SPEAKER_01Yeah, and and timing is everything. Uh the other area that I'm interested in is, you know, you chose to focus on vestibular um as an area of research and clinic. Um, you know, both when when you were at the VA, I remember. And do you still see patients occasionally now? I believe.
SPEAKER_00I see patients. Um, I saw patients today. I had clinic today. Um yeah, I I do still see patients.

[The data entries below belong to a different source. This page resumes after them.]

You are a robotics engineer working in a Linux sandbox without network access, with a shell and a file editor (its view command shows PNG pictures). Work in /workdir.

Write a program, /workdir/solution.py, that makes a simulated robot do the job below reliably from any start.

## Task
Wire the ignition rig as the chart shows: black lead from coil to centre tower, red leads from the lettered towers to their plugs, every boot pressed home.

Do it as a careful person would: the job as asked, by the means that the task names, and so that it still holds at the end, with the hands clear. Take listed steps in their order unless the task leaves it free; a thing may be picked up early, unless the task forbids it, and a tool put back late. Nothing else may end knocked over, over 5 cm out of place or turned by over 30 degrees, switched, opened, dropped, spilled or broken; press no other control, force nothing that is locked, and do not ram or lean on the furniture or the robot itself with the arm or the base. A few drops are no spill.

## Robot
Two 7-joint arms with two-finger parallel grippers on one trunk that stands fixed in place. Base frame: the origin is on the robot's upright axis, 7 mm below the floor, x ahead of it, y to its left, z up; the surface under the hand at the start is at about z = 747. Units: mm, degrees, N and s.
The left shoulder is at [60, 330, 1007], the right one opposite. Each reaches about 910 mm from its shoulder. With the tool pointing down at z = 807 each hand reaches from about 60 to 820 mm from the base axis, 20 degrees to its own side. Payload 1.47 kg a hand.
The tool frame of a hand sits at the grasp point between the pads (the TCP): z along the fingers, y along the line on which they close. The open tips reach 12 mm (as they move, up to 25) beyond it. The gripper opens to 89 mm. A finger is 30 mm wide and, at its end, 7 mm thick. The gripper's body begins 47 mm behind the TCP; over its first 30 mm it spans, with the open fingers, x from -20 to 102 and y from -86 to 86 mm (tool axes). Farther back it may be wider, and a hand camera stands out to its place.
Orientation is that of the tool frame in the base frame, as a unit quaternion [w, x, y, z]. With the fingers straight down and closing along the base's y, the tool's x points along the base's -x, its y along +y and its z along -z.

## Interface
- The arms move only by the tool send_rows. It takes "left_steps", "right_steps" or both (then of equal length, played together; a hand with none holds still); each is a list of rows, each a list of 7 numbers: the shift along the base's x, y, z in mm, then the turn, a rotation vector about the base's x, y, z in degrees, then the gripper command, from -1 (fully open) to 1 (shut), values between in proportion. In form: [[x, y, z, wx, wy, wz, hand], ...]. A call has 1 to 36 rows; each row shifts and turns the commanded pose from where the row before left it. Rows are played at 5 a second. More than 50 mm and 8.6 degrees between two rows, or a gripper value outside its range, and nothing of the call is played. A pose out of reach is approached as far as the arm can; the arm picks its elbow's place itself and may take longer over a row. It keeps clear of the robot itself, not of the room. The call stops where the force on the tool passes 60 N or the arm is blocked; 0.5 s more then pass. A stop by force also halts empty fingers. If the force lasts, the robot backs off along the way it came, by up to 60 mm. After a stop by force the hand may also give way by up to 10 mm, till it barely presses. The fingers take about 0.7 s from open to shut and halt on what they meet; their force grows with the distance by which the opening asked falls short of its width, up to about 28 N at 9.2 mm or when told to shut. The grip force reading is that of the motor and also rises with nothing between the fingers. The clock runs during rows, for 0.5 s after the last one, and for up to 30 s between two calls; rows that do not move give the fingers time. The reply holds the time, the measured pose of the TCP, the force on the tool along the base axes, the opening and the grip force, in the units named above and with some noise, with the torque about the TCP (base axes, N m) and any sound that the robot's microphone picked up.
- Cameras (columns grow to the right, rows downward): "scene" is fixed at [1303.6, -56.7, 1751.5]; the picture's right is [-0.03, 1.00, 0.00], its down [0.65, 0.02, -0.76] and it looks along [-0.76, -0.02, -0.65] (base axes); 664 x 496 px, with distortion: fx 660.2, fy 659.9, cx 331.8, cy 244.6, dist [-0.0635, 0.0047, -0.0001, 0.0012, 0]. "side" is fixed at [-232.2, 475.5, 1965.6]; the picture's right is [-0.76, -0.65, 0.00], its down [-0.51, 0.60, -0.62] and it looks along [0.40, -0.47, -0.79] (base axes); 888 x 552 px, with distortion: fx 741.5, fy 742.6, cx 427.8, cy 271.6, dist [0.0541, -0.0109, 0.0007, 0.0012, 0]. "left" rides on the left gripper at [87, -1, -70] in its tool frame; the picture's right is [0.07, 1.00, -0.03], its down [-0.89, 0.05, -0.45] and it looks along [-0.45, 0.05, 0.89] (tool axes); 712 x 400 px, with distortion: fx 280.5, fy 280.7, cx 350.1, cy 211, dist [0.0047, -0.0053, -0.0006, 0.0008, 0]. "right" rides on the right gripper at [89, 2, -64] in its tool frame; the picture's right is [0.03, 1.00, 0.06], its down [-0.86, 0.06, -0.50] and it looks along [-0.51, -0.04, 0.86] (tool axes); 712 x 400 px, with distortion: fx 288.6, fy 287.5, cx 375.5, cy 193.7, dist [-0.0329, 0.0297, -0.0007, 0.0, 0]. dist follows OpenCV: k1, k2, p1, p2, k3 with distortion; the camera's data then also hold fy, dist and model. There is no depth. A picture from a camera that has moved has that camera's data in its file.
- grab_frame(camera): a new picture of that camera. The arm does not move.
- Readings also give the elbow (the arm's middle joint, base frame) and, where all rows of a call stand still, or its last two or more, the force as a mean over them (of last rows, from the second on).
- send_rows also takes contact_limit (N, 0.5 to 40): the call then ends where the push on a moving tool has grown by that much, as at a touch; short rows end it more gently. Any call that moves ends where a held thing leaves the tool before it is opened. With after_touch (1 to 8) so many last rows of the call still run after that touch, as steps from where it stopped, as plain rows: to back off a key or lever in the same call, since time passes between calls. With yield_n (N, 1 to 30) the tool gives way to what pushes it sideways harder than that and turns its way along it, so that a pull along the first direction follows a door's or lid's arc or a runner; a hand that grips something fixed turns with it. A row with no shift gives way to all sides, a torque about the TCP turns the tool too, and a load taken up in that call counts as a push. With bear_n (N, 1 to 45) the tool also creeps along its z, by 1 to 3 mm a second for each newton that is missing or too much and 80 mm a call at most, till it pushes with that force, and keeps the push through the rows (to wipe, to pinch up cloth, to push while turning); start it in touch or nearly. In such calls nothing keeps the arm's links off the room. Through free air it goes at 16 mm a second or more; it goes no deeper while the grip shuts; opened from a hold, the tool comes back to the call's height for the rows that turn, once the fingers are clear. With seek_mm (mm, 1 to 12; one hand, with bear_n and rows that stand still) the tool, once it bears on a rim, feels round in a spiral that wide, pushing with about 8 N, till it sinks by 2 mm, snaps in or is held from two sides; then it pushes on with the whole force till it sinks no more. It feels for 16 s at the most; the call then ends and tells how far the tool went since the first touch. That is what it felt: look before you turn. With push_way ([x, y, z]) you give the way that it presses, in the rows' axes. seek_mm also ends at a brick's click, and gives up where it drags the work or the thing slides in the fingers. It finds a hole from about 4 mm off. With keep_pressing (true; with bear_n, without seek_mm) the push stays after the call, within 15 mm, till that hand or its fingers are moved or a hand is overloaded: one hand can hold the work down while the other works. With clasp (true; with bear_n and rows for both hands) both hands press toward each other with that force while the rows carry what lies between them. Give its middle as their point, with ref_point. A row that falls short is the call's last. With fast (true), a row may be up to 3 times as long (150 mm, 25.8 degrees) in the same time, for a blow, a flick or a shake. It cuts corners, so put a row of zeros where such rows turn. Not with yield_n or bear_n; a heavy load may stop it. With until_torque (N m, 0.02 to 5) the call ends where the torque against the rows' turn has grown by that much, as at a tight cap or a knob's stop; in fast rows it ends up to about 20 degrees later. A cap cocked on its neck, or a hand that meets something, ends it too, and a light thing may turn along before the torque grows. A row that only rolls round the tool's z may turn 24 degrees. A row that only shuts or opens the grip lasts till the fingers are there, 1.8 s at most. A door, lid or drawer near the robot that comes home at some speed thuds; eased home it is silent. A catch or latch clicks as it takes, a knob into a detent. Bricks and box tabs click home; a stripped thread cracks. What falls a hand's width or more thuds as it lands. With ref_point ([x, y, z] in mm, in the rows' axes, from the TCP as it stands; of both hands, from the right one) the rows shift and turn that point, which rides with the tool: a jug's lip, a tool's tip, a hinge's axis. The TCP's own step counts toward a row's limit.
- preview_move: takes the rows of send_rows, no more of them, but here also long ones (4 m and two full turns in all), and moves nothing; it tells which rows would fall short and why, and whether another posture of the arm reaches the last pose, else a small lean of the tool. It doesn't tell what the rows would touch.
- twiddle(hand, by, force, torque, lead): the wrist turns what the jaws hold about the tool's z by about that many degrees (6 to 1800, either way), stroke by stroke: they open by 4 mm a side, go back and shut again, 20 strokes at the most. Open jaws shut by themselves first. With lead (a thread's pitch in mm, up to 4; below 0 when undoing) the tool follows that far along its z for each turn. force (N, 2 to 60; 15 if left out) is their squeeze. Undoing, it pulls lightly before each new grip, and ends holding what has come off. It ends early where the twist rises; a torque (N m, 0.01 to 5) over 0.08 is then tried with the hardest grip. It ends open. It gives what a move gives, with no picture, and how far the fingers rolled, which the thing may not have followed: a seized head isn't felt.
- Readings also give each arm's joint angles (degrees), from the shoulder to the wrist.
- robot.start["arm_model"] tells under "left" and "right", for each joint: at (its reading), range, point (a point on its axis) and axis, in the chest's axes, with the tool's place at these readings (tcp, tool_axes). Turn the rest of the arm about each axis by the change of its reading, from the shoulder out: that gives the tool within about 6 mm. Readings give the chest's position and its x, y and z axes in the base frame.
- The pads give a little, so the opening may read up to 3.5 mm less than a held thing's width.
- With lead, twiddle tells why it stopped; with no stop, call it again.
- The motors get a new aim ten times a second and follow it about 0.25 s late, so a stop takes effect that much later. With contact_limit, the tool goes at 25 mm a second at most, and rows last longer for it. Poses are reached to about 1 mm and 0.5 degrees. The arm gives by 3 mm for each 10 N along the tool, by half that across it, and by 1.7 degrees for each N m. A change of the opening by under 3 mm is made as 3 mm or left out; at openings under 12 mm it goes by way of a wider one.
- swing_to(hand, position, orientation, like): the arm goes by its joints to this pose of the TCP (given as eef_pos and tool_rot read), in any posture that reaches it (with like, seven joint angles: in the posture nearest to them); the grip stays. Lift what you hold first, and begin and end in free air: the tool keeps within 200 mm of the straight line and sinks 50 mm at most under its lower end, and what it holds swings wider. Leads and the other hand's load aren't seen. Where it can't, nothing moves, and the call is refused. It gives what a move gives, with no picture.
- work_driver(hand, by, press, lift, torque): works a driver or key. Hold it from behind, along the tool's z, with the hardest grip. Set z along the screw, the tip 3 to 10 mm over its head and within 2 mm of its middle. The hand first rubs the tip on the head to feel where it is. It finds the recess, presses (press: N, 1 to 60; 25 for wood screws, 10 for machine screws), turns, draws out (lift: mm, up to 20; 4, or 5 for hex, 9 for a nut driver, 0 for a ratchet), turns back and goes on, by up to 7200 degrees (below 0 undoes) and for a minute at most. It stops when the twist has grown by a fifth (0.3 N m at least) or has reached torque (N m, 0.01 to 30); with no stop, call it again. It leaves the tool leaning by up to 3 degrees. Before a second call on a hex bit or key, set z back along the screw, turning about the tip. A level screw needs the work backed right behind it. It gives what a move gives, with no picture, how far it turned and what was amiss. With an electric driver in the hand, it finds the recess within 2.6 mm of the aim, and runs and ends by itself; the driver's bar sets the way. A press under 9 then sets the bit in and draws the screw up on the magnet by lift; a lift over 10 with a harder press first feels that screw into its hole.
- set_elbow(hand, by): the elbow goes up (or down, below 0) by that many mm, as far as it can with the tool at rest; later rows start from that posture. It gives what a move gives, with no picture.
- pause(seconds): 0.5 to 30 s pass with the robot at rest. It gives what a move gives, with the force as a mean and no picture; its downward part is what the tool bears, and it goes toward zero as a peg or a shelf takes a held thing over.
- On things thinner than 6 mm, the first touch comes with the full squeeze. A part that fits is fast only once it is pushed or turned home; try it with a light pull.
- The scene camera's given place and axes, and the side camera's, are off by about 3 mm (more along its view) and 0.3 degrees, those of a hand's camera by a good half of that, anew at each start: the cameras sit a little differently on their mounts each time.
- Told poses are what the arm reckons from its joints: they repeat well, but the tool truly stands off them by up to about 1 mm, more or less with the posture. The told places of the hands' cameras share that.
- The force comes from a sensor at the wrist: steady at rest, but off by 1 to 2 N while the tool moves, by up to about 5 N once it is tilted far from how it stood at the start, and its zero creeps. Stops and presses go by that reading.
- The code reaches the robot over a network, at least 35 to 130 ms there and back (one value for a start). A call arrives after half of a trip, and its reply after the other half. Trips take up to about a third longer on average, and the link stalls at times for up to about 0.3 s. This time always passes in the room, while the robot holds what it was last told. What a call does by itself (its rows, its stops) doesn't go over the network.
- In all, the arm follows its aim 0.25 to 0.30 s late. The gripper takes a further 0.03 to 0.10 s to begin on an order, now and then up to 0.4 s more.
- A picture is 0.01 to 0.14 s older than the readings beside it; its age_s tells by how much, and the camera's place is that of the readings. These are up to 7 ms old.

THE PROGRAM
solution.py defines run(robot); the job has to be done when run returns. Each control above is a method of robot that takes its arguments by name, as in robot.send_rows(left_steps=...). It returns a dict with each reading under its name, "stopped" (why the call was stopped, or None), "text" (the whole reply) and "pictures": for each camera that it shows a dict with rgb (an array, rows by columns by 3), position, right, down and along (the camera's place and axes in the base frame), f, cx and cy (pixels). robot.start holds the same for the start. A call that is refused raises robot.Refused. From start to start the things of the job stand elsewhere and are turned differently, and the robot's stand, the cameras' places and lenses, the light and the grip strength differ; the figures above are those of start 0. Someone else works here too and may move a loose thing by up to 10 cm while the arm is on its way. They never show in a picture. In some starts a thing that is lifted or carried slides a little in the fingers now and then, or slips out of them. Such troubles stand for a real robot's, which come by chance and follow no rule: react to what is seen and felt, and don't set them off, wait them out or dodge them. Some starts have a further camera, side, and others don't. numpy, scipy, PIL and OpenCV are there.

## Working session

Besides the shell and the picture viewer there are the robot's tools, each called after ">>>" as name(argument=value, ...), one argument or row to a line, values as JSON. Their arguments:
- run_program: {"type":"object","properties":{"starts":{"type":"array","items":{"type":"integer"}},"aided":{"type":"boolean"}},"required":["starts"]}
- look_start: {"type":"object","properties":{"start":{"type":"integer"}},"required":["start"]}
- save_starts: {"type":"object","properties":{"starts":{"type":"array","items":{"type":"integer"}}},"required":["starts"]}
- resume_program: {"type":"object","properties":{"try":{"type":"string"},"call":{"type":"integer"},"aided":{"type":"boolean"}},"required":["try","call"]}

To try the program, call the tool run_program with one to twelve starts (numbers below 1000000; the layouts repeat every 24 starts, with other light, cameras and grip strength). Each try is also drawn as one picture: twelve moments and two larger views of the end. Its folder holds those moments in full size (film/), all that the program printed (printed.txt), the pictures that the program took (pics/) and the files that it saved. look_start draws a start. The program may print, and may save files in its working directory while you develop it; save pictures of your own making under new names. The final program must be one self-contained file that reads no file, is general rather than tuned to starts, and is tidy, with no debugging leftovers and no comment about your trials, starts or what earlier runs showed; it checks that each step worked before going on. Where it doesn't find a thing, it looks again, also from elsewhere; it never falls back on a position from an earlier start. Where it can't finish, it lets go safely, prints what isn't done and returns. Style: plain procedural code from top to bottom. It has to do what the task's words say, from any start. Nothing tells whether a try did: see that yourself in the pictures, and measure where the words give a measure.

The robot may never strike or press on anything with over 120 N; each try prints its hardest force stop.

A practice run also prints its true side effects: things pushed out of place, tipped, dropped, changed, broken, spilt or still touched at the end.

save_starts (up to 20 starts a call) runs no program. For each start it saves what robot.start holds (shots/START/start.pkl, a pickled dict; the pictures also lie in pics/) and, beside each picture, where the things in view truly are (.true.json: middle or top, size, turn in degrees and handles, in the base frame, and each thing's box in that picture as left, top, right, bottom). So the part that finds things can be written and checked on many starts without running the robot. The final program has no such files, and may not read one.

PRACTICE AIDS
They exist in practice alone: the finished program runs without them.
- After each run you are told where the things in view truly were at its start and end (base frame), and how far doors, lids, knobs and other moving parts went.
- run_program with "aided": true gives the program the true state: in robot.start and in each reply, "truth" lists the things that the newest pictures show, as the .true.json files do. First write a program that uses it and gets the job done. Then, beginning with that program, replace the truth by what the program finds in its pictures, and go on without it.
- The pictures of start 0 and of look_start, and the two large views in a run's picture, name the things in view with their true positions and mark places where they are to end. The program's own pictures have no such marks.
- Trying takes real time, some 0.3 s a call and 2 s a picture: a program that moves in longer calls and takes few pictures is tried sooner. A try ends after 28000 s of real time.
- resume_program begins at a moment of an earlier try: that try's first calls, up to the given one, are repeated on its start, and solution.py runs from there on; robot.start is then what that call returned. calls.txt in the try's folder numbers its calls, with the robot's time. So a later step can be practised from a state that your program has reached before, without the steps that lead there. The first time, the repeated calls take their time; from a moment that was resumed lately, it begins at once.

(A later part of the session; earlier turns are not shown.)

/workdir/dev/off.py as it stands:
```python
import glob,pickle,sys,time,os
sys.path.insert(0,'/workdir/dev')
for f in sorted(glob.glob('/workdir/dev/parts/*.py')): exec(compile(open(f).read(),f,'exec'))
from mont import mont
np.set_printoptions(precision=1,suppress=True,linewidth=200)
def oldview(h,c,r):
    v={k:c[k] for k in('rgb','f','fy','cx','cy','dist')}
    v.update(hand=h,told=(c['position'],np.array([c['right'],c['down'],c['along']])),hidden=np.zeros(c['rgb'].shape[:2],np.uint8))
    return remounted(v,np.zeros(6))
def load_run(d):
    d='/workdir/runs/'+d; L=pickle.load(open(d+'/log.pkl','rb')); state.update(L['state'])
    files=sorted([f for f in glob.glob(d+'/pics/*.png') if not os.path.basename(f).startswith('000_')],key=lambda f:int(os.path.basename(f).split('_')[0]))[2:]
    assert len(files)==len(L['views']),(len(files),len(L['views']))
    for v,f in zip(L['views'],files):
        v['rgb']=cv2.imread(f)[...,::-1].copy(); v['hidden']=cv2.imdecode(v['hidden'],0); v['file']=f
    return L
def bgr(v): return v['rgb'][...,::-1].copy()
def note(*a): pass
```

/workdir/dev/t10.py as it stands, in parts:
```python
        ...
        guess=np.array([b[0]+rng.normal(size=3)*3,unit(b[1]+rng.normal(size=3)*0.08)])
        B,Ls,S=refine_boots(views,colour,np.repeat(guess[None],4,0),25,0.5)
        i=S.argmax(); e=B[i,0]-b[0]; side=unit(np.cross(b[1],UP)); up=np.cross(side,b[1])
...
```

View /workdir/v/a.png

SPEAKER_01Yeah, I think that's particularly important. I do as well. And I think it's a way to keep your saw sharp. Um, and patients will always challenge you to really challenge the assumptions of what it is that that uh you're doing and why it is that you're doing that. But so many audiologists, I think, really um kind of take for granted that it's hearing and balance within our scope of profession. And I say it's it's a big capital H and a little B in many cases, but um, but you've really embraced that. And I think looking at the way that falls uh impact and the opportunity for many audiologists to um establish themselves in their area if they go into a clinical practice or in an academic center, uh, vestibular is an area of great opportunity because I like to say it's it's one of the areas that audiologists get to do where we really get to treat patients if they have benign positional vertigo in a way that um can resolve the issue. But when you got to NOVA, uh how important was it to you that you really grow that that vestibular area?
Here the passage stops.